Neun Schäffler müssen das Fahrradfahren erst noch lernen, sie sind in dieser Saison zum ersten Mal dabei. Warum? "Weil es eine tolle Gemeinschaft ist", sagt Albert Gürtner und wischt sich in der Pause den Schweiß von der Stirn. Wie zum Beweis stimmt die Stadtkapelle "Happy Birthday" an und die kulturverbundenen Schäffler gratulieren einem ihrer Vereinskameraden nicht mit dem englischen, sondern mit dem deutschen Liedtext zum 50. Geburtstag. Gürtner (FW), Pfaffenhofens Zweiter Bürgermeister, ist seit 2012 dabei. Damals wurde der MTV, unter dessen Vereinsdach die Schäffler organisiert sind, 150 Jahre alt. Gürtner war da 1. Vorsitzender und nahm das Jubiläum zum Anlass, tiefer in die bayerische Lebensart einzutauchen. Denn natürlich gefällt es ihm auch, bayerisches Brauchtum und Traditionen hochzuhalten.

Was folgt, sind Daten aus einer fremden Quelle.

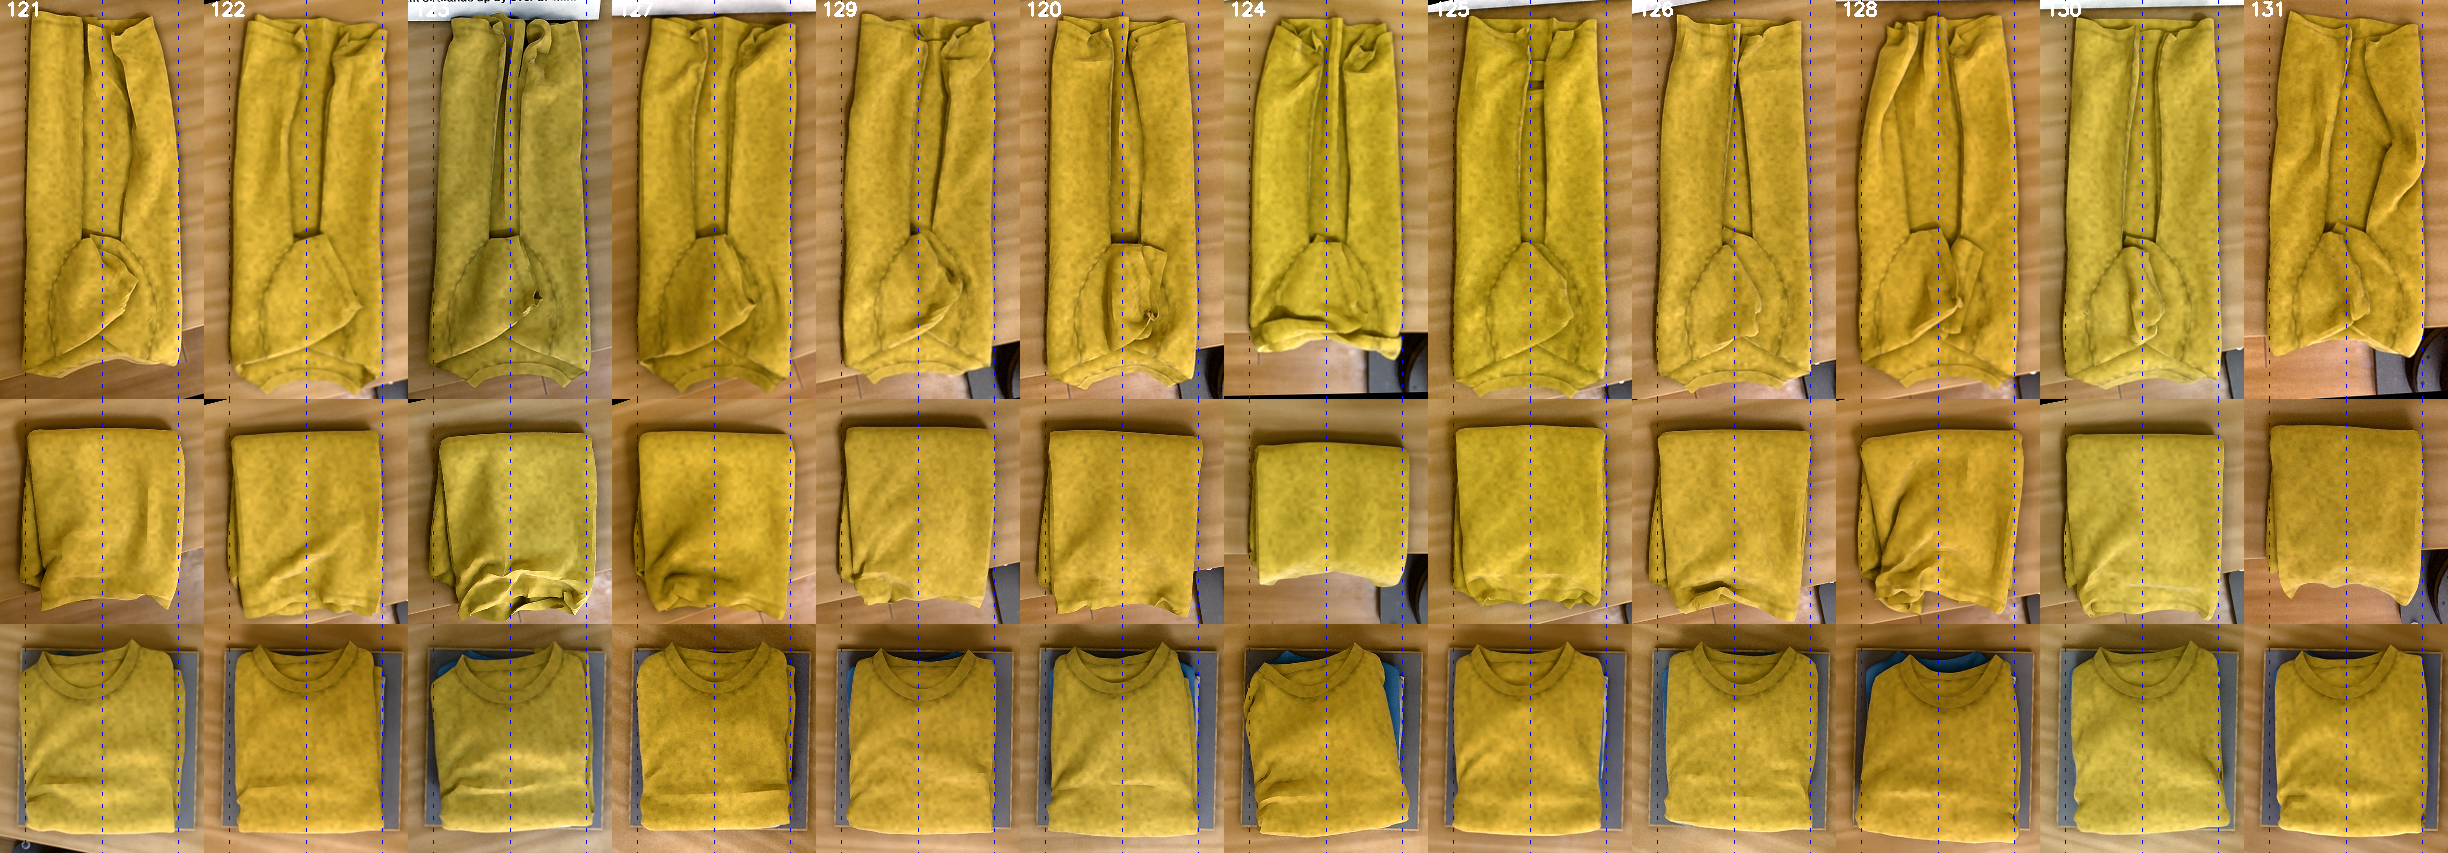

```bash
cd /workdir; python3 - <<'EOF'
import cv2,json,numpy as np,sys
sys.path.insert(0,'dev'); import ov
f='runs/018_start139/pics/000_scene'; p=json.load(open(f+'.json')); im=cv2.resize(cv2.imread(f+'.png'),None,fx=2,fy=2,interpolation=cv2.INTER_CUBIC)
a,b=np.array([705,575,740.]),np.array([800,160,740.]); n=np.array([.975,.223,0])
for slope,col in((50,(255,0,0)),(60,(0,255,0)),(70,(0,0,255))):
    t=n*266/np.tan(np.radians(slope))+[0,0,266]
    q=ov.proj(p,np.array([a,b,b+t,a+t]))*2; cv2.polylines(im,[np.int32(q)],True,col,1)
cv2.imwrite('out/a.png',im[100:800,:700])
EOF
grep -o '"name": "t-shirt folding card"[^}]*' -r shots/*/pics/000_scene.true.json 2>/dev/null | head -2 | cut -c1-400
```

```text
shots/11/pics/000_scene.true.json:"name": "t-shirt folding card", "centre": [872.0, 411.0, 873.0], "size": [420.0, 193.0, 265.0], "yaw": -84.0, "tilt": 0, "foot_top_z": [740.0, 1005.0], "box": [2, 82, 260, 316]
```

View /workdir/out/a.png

In der Mitte des Tanzkreises halten jetzt zwei Schäffler die Standarte, die der Kirchenmaler Robert Rolnik restauriert und und auf die er frisches Blattgold aufgelegt hat. Deshalb ist sie bei den Proben mit einem Stoffsack abgedeckt, "damit nichts beschädigt wird", sagt Rolnik. Er ist seit 41 Jahren bei den Schäfflern, anfangs als aktiver Tänzer, jetzt hat er mit seiner Frau Cita die Terminplanung übernommen. Firmen, Vereine, soziale Einrichtungen, Einzelpersonen - jeder kann die Schäffler an Wochenenden (beginnend mit dem Freitagabend) übers Internet buchen (www.schaefflertanz-pfaffenhofen.de). 140 Termine stehen schon im Kalender, "aber wir kommen sicher noch auf 200", ist sich Heinz Thalmeir, der 1. Vorstand, sicher. Von Weiberfastnacht bis Faschingsdienstag tanzen sie dann durch. An manchen Tagen haben sie bis zu zwölf Auftritte.

Was besonders für den Reifenschwinger eine Herausforderung ist. Manfred Schweigard hat sich am Schluss des Tanzes im Kreis der Schäffler auf ein Bierfass gestellt, je einen Holzreifen in der Hand, in den die sogenannten Kasperln ein Stamperl Schnaps gestellt haben. Schweigard schwingt die Reifen über seinem Kopf so gekonnt, dass sie sich weder berühren, noch etwas vom Hochprozentigen verschüttet wird. Applaus brandet in der Aula auf, der Reifenschwinger erntet den Lohn für langes und erfolgreiches Üben.

Nicht üben müssen die Kasperln, drei junge Damen, die abseits stehen und mit sichtbarer Freude zuschauen. Rolnik, dessen Berufsbezeichnung "Fassmaler" ist, hat sie geschminkt. Mit Fässern haben die schlanken Mädels aber genauso wenig zu tun wie Rolnik: Die Bezeichnung "Fassmaler" kommt von "einfassen". Anna ist 25 und eines der Kasperln. Muss sie da jetzt nicht mit aufs Parkett und üben? Nein, da gäbe es nichts zu üben. Ihre Aufgabe sei es, grantig dreinschauende Zuschauer zu bespaßen. Aha. Und wie macht sie das? Anna lacht: "Mal schau'n." Schon vor 500 Jahren haben die Schäffler-Kasperln nach den Jahren, in denen die Pest wütete, mit ihren Späßen die verängstige Bevölkerung aus ihren Stuben ins Freie gelockt.

Ihren ersten Auftritt haben die Pfaffenhofener Schäffler traditionell am Dreikönigstag. Zuvor gestalten sie morgens um halb elf den Gottesdienst in der Stadtpfarrkirche mit. Bis dahin müssen Laube, Schlangentanz, kleine Krone, Kreuz und große Krone wirklich perfekt sitzen.